One process I find inspiring and useful
is that of "positive deviance." It
connects how an individual's Great Work
can influence a system that they're in
(whether that system is a team, an organization
or a community).
In this month's main article, Undercover
Change, I'm looking at how people who are
doing something a little odd, a little
weird, a little untested – but something
that works - become the seeds of change.
Know anyone who's a little different?
Please forward Outside
the Lines (in its
entirety please) to anyone you think might
be interested. This community grows with
your help.
I'd be delighted if you should wish to
reprint (for free) any part of Outside
the Lines in your newsletters, websites,
and message boards.
Contact me at
michael@boxofcrayons.biz for
further details.
Michael
Bungay Stanier
Principal, Box of
Crayons
P.S. For my Ontario readers,
I'm excited to announce
I'll be the guest lunchtime
speaker at an all day
training session on
June 16 with Nicholas
Boothman, author of
How to
Connect in Business in 90 Seconds
or Less.
Nick is fabulous and
his material is excellent.
You can find out more
(including about an
Outside the Lines reader
discount) here.
Don't take my word for it
"It is not the strongest of the species that survive nor the most
intelligent, but the one most responsive to change."
Charles Darwin, scientist
"If you're a truly creative person, you know that feeling insecure
and lonely is par for the course. You can't have it both ways: You can't
be creative, and conform too. You have to recognize that what makes you
different also makes you creative."
Arno Penzias, Noble Prize winner for physics
"Without deviation, progress is not possible."
Frank Zappa, musician
"You have to be deviant if you're going to do anything new."
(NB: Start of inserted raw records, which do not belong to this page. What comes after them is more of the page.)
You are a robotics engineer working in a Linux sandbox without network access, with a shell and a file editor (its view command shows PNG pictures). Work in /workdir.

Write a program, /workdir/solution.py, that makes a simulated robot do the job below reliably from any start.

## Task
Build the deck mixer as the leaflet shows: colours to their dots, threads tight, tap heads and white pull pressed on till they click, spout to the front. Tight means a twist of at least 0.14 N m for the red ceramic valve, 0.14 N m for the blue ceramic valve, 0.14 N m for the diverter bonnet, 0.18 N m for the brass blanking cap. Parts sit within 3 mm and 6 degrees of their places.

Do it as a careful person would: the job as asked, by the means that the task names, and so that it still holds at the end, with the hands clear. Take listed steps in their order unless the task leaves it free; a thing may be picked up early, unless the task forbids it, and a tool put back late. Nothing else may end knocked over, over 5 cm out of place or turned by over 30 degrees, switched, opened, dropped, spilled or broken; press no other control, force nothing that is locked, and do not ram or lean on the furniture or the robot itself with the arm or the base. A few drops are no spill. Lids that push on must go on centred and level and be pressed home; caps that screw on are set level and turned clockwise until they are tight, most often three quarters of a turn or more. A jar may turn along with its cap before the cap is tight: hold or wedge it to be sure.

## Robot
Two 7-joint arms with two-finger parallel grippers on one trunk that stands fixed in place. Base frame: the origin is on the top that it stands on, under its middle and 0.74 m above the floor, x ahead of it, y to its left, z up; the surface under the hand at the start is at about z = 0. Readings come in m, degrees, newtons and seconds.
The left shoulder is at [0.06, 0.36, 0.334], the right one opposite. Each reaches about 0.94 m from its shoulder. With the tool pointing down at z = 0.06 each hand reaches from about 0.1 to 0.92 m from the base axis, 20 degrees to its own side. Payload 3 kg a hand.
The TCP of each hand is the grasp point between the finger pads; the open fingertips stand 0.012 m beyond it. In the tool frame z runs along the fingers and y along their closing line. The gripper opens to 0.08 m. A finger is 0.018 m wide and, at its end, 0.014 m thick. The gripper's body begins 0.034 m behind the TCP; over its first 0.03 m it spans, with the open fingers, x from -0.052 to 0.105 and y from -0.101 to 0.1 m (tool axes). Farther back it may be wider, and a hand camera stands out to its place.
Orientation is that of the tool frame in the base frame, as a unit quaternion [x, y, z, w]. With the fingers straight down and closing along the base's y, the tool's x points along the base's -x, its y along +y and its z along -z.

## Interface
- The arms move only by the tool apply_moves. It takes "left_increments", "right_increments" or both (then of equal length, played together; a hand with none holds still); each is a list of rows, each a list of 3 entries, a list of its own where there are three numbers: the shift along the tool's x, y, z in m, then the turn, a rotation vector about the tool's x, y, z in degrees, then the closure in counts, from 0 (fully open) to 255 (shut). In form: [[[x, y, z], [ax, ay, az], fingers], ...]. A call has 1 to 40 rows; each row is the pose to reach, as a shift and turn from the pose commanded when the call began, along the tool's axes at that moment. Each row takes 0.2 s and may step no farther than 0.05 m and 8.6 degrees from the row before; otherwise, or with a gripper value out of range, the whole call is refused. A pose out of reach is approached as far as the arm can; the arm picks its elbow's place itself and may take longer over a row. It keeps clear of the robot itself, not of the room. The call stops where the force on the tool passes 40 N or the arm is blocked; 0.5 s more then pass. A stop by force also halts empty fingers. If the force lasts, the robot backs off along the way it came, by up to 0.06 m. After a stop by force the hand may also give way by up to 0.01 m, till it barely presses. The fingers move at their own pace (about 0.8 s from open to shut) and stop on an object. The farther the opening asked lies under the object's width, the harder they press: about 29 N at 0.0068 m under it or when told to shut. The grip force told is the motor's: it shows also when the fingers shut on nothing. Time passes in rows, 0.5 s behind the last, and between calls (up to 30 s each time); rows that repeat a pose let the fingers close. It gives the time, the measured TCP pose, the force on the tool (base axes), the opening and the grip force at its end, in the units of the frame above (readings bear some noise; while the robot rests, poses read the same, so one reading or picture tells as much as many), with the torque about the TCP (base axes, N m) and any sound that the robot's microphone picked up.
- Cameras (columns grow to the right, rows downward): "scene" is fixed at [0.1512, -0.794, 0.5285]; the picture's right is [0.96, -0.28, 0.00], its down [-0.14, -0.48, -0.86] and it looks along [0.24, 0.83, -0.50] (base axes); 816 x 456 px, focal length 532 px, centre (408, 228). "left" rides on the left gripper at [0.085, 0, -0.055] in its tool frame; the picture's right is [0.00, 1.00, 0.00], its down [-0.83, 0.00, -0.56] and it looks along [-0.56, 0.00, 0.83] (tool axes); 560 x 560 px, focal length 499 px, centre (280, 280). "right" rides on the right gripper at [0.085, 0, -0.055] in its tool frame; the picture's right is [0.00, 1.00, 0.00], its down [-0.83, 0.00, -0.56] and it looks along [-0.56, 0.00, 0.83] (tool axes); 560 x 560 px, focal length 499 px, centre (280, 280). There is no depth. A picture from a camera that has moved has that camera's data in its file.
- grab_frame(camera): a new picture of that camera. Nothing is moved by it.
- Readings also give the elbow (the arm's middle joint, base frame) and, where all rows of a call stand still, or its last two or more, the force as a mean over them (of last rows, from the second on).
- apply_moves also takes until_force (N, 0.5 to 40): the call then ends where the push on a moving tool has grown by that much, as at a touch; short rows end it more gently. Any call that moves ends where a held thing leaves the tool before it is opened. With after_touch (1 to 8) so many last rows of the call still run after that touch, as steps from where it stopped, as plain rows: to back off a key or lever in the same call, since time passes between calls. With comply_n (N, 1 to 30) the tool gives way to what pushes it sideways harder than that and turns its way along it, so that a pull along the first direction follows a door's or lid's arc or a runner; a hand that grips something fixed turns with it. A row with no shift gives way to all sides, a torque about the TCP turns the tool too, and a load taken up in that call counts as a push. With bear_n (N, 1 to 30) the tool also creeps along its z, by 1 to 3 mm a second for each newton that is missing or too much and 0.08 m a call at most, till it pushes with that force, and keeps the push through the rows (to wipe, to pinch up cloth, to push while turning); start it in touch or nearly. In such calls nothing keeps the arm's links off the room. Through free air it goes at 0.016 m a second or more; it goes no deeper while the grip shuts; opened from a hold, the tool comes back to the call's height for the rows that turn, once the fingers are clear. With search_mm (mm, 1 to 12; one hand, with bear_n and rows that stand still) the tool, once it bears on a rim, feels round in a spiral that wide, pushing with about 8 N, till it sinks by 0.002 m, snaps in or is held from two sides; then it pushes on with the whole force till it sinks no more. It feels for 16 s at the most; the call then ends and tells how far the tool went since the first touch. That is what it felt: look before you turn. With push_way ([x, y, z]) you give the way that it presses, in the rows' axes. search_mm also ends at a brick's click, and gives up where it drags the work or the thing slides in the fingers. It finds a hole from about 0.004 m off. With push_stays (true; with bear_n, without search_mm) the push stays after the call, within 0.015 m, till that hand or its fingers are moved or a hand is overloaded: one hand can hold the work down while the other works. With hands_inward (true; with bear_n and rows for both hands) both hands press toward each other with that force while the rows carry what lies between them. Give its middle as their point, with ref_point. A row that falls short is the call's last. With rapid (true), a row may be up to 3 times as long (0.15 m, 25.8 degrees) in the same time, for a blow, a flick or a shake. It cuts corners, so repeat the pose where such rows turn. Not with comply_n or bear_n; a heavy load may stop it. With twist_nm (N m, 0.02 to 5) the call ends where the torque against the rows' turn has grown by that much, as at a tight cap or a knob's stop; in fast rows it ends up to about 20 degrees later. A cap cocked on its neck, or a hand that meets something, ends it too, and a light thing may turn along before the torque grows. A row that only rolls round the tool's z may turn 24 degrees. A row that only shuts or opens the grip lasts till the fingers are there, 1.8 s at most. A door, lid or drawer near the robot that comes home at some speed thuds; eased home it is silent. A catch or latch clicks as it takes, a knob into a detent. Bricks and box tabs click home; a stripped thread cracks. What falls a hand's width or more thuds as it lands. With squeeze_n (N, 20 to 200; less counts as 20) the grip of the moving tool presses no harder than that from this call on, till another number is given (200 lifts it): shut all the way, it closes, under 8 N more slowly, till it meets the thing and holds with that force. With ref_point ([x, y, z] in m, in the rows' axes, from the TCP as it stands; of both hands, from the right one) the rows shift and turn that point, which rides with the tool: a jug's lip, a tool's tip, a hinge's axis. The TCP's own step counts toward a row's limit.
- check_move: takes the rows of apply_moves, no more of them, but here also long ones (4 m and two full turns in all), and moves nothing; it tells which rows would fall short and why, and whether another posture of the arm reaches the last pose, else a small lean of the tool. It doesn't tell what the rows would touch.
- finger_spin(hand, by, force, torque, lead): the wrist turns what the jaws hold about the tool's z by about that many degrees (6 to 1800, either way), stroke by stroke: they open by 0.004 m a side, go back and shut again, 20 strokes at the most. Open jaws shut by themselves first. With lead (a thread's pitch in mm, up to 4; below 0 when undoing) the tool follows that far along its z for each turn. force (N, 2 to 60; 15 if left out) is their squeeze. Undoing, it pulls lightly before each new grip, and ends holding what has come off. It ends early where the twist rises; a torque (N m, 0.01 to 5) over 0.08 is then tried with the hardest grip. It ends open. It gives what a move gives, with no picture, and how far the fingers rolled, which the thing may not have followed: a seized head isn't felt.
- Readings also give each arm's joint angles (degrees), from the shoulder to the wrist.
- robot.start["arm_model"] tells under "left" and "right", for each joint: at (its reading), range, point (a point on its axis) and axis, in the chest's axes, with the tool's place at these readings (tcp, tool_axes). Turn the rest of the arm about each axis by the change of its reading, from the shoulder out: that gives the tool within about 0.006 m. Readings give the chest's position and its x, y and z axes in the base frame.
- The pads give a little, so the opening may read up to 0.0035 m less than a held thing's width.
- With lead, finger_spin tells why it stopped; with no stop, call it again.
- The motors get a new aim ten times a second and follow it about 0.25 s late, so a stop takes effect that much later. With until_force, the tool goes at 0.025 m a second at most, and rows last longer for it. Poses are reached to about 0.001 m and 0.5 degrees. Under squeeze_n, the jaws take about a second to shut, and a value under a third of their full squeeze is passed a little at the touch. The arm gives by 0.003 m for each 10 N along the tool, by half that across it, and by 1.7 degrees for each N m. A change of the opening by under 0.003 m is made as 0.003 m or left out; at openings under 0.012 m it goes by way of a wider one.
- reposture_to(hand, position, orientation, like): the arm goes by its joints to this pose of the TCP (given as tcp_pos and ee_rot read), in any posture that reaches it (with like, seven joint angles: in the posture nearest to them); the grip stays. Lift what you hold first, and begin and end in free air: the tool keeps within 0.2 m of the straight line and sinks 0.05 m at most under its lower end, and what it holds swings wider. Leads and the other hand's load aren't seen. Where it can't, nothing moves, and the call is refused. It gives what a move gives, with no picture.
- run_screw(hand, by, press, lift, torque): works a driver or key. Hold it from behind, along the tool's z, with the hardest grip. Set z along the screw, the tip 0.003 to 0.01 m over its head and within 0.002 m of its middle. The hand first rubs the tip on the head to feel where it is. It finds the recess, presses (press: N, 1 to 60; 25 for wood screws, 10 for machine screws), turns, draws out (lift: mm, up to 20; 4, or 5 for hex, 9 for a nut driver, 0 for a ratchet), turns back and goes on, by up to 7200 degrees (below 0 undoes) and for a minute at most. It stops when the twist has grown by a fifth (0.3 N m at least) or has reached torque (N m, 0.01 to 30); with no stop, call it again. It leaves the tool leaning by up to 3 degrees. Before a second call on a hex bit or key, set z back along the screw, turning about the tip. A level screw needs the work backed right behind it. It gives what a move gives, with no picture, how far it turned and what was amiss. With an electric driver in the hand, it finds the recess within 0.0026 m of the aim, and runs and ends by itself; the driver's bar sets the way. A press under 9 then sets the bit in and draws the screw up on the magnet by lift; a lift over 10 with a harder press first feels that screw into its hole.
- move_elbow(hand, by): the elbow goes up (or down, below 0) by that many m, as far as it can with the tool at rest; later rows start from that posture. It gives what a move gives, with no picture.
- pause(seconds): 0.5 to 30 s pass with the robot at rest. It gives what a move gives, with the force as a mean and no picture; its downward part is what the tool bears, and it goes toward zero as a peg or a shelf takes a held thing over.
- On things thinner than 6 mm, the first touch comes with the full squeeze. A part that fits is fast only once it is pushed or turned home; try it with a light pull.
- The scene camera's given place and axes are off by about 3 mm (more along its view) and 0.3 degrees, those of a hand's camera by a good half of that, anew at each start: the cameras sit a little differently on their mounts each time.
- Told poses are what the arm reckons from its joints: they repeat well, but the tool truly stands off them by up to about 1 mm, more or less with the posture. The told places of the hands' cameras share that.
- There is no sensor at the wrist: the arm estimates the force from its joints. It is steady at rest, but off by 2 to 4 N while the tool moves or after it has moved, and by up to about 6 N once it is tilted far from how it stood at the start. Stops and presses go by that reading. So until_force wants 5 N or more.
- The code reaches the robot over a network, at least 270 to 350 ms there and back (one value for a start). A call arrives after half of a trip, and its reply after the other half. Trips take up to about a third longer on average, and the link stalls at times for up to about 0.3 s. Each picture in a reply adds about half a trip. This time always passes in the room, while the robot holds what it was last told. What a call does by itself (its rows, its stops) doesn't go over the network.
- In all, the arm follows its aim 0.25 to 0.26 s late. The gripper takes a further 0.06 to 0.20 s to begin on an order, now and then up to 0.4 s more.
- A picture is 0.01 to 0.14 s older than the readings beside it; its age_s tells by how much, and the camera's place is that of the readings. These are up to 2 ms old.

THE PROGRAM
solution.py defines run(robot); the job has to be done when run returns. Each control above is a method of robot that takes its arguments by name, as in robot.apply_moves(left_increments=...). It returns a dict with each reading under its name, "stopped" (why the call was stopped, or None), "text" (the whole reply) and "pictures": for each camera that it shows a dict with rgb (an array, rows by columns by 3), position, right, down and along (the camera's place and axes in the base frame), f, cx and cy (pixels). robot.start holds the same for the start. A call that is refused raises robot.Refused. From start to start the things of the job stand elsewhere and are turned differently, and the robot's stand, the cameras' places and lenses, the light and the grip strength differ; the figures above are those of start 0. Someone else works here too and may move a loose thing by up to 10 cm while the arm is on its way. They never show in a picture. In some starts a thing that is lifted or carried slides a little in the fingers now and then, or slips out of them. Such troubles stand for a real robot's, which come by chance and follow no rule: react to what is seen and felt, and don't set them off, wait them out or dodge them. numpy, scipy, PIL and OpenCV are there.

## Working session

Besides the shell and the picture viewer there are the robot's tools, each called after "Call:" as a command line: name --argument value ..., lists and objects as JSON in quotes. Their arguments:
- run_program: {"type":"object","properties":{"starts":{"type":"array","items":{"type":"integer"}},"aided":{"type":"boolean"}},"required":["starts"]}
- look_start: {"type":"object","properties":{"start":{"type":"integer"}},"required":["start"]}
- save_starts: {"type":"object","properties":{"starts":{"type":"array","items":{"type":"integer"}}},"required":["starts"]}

David Lee, producer of TV show Frasier
"Be daring, be different, be impractical, be anything that will assert
integrity of purpose and imaginative vision against the play-it-safers,
the creatures of the commonplace, the slaves of the ordinary."
Sir Cecil Beaton, portrait photographer
"Here's to the crazy ones. The misfits. The rebels. The troublemakers.
The round pegs in the square holes. The ones who see things differently.
They're not fond of rules. And they have no respect for the status
quo. You can praise them, disagree with them, quote them, disbelieve
them, glorify or vilify them. About the only thing you can't do
is ignore them. Because they change things. They invent. They imagine. They
heal. They explore. They create. They inspire. They push the human race
forward.
Maybe they have to be crazy.
How else can you stare at an empty canvas and see a work of art?
Or sit in silence and hear a song that's never been written?
Or gaze at a red planet and see a laboratory on wheels?
We make tools for these kinds of people. While some see them as the crazy
ones, we see genius. Because the people who are crazy enough
to think they can change the world, are the ones who do."
Apple.com

Undercover Change
(a version of this article was first published as Positive Deviants in April
2005)
In the 1990s, Jerry Sternin was invited by the Vietnamese government
to come and battle infant malnutrition. It was a tough task made
near impossible by the time frame given: six months. That meant
that the traditional systemic approaches to change – fixing water supplies,
sanitation, and food distribution patterns – didn't have a chance.
Sternin's approach was based on the observation that in every group there
are a minority of people who find better and more successful solutions
to the challenges at hand. These are the positive deviants, and even though
they have access to exactly the same resources as the rest of the
group, their uncommon practices or behaviors allow them to flourish.
A metaphor that sums up the insight behind the Positive Deviance approach
is that of the human immune system. Like the immune system, individuals
and institutions reject what is perceived as "foreign matter".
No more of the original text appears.